The U.S. Department of Justice has charged four Belarusian government officials with conspiracy to commit aircraft piracy in the 2021 forced landing of a Ryanair flight to Minsk so that security services could arrest a dissident journalist.
In an indictment filed on January 20 in a New York federal court, prosecutors said the officials conspired to fake a bomb threat which forced the commercial flight on May 23 to make an emergency landing in Minsk while over Belarusian airspace on a regular flight from Athens, Greece, to Vilnius, Lithuania.
The Belarusian military scrambled a MiG-29 fighter jet to ensure the crew complied with the orders of flight controllers, whom the indictment says were under the control Belarusian security agents.
U.S. Attorney Damian Williams said that the indictment provides a detailed explanation of events surrounding the forced flight diversion, which was done for the purpose of “repressing dissent and free speech.”
According the indictment, Belarusian officials began to cover up what had happened immediately after the incident. The investigation was carried out by FBI counterterrorism and counterintelligence experts with the cooperation of several European countries.
According to the prosecutors, the goal of the elaborate scheme was to arrest dissent Belarusian journalist and activist Raman Pratasevich. His girlfriend, Sofia Sapega, was also arrested at Minsk airport.

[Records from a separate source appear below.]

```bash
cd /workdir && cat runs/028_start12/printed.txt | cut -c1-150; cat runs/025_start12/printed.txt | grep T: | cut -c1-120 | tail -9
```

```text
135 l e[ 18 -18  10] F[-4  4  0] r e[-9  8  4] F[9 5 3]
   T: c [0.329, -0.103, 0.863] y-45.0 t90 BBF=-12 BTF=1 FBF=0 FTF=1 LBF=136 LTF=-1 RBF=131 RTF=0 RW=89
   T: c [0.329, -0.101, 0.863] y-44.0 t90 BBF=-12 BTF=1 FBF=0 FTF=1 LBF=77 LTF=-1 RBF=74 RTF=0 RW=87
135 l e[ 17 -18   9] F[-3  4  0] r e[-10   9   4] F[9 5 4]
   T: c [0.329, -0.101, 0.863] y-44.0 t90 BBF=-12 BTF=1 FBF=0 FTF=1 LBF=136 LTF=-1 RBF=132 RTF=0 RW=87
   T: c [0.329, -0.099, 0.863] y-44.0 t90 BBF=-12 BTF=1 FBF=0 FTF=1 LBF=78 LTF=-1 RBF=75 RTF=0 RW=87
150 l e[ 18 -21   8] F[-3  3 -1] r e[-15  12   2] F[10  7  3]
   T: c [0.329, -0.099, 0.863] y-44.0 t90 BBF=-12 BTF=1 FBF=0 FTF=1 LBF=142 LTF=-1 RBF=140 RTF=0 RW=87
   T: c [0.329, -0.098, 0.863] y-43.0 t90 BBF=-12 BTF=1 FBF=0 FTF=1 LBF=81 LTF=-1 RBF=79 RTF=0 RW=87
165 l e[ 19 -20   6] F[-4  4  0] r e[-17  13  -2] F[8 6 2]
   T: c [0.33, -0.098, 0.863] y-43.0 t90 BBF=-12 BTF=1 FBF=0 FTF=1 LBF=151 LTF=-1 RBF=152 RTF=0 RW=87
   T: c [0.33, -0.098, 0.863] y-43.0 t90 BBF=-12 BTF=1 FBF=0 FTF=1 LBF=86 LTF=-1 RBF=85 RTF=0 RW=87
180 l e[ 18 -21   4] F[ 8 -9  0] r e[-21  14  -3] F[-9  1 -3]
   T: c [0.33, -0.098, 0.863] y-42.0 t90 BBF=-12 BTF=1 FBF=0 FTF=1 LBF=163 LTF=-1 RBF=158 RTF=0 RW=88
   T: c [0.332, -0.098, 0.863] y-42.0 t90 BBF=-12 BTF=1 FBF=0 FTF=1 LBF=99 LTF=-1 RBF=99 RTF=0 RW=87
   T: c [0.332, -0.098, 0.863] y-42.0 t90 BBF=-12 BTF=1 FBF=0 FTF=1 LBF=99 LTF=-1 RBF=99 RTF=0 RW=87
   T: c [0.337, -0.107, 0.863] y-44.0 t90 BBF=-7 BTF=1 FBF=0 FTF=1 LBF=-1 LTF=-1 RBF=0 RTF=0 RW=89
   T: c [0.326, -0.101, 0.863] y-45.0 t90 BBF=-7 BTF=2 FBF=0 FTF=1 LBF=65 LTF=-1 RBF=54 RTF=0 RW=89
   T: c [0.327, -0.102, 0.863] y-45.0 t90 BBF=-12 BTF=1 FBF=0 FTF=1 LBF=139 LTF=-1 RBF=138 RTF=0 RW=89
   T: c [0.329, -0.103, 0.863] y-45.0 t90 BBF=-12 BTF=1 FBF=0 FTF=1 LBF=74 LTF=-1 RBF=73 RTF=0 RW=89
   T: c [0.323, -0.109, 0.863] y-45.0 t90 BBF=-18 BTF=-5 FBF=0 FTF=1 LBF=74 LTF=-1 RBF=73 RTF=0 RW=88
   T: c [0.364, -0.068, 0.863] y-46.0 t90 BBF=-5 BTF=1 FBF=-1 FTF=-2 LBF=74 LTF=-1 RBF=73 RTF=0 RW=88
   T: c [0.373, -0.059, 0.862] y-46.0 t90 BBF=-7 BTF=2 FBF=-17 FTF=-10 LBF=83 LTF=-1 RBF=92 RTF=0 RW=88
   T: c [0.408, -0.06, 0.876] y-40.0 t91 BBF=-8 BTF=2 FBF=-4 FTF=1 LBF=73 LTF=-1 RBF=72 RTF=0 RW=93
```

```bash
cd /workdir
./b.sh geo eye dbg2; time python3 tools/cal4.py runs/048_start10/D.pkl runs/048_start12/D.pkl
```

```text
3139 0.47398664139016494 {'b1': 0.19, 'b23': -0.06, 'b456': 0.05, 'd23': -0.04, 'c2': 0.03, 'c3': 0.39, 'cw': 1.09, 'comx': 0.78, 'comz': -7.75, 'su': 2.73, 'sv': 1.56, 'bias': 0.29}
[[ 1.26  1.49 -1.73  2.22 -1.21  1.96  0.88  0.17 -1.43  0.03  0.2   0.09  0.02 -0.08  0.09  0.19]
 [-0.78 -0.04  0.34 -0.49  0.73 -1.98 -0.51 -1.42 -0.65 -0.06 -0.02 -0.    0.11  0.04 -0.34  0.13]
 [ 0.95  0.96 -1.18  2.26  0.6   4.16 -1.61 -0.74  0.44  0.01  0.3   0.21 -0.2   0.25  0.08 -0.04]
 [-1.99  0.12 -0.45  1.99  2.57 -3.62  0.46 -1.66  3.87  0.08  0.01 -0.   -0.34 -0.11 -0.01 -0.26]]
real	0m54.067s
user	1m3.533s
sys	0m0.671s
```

Pratasevich ran a popular messaging app that helped organize mass demonstrations against strongman Alyaksandr Lukashenka in the wake of the August 2020 presidential election that the opposition and West say was rigged to give him a sixth term.
Pratasevich and Sapega, who is Russian, face charges related to fomenting “mass unrest.” They are currently under house arrest.
Those charged by the U.S. Justice Department were identified as Leonid Mikalaevich Churo and Oleg Kazyuchits, respectively the director and deputy director of the Belaeronavigatsia state air navigation authority. Two officers from the Belarusian state security service who were not completely identified were also charged in relation to their role in directing air traffic control.
Churo personally communicated the fake bomb threat to staff at Minsk air traffic control and ordered them to divert the flight, according to the charges. Kazyuchits allegedly ordered air traffic authorities to falsify reports to conceal information about the fake bomb threat and diversion.
The defendants remain at large, but prosecutors said they would work with foreign partners to bring them to justice. If convicted, they face up to life in prison and a mandatory minimum sentence of 20 years in prison.
At the time of the flight diversion, countries around the world condemned Lukashenka for ordering a “state hijacking” of a passenger aircraft.
Lukashenka’s regime is already internationally isolated over its brutal crackdown on the country’s pro-democracy movement in the wake of the disputed presidential election.
Britain and the European Union have already told airlines to avoid Belarusian airspace and banned the country’s flagship carrier Belavia. Several countries, including the United States, Canada, Britain, and the European Union, announced fresh sanctions against Belarus in response to the incident.
Lukashenka’s regime is already internationally isolated over its brutal crackdown on the country’s pro-democracy movement in the wake of the presidential election that the opposition and West say was rigged.
The European Union, United States, and other countries have slapped several rounds of coordinated sanctions on Belarus.